Wednesday, January 17, 2007

Free NFLD


I have to give a shout out to this blog I read on occasion. This chick is absolutely hilarious.

http://queserasera.org/

On a side note, this is day number three of NOT SEEING ANY GUYS. I feel free, you know? It's like this horrible weight has been lifted on my shoulders and I can now concentrate on me again.
I hope you detect the sarcasm in the last few sentences…but honestly, I need to start thinking about me and take myself away from it all. It seems like it’s one person after another lately, I mean, I’m not complaining but it’s strange; I am not used to this abundance.
I have met a fellow Newfoundlander a couple of days ago - he seems really cool so I'm not sure how much longer I can hold off. I know, I know, I'm sounding boy crazy…

I have always wanted to meet a fellow Newfoundlander that is gay. I have met one or two before but they didn't cut it. This one...seems really cute. I have these fantasies of settling with a small town boy like myself and entertaining our Newfoundland traditions like cooking Fish n' Brews on Sunday, having cold plates, going ski-dooing, importing some moose meat. I know it sounds lame but it's an important connection to my past.

We could both take trips back to Newfoundland to visit our family and yeah...I know he appreciates our home, I know that it's a place where he has strong ties and because of that I am very attracted to him. He looks 'Black Irish' like myself, and as we talk about our lives, I see a lot of similarities.

I'll keep you all posted how it turns out. Another loop in the complex matrix of dating Charlie. Sometimes I wonder if I am going about this the right way. I can see myself pissing off some guys in my life once I find Mr. Right. I'll have to learn how to make myself cry or something to seem apologetic when I do the break ups. He he. Seriously, I am not dead on the inside...I'm warming up, my soul is starting to come around again.

I went to my weekly Spin Class last night (I do this twice a week) A.K.A freewheeling. I have been avoiding the Monday slot because the lady who teaches is fucking Satan reincarnated. Not only does she make us climb hills for ten minutes straight, she also announced that she is three months pregnant. I want to stay away from that shit as long as possible.

The new instructor (Tuesday and Thursdays) is kind of cool. Although, she doesn't let us warm up and I find her a bit scatterbrained. Her music is better though. We even got to hear some 'Smells like Teen Spirit' for our wrap up. I am becoming addicted and lean. The two are great reinforcements for my obsession with staying fit. I guess I'm an official spinner now.
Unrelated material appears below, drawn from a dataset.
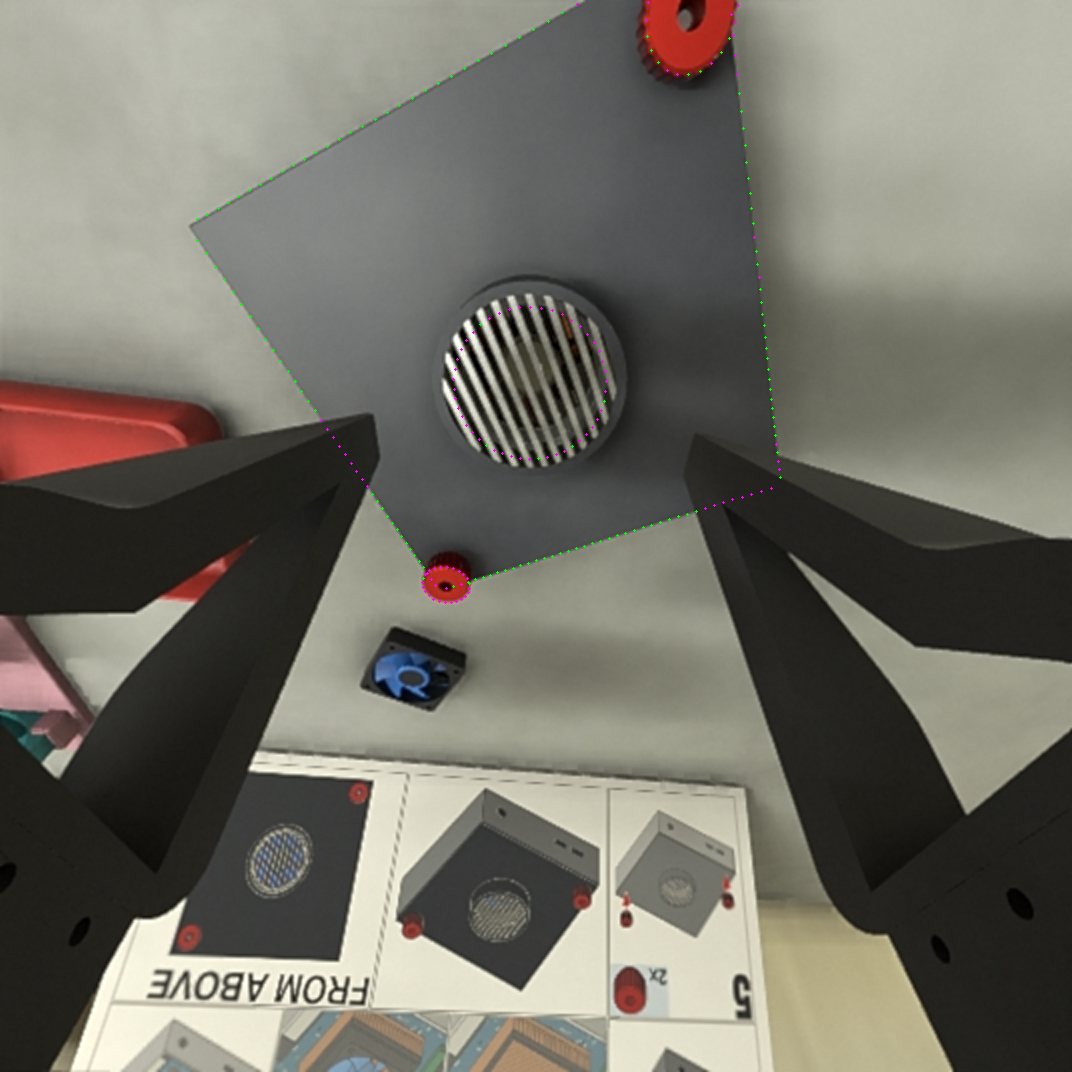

Because of my decision to stay away from the men in my life, during the spin class I found myself looking around. I was wondering what guys were in the class with me, I was noticing who was dropping by to watch, and once in a while I would look out of the glass front of the class to see men coming and going. I have to find a new hobby and fast.

1 comment:

Single Guy said...

I love spinning too...I need to get back into it!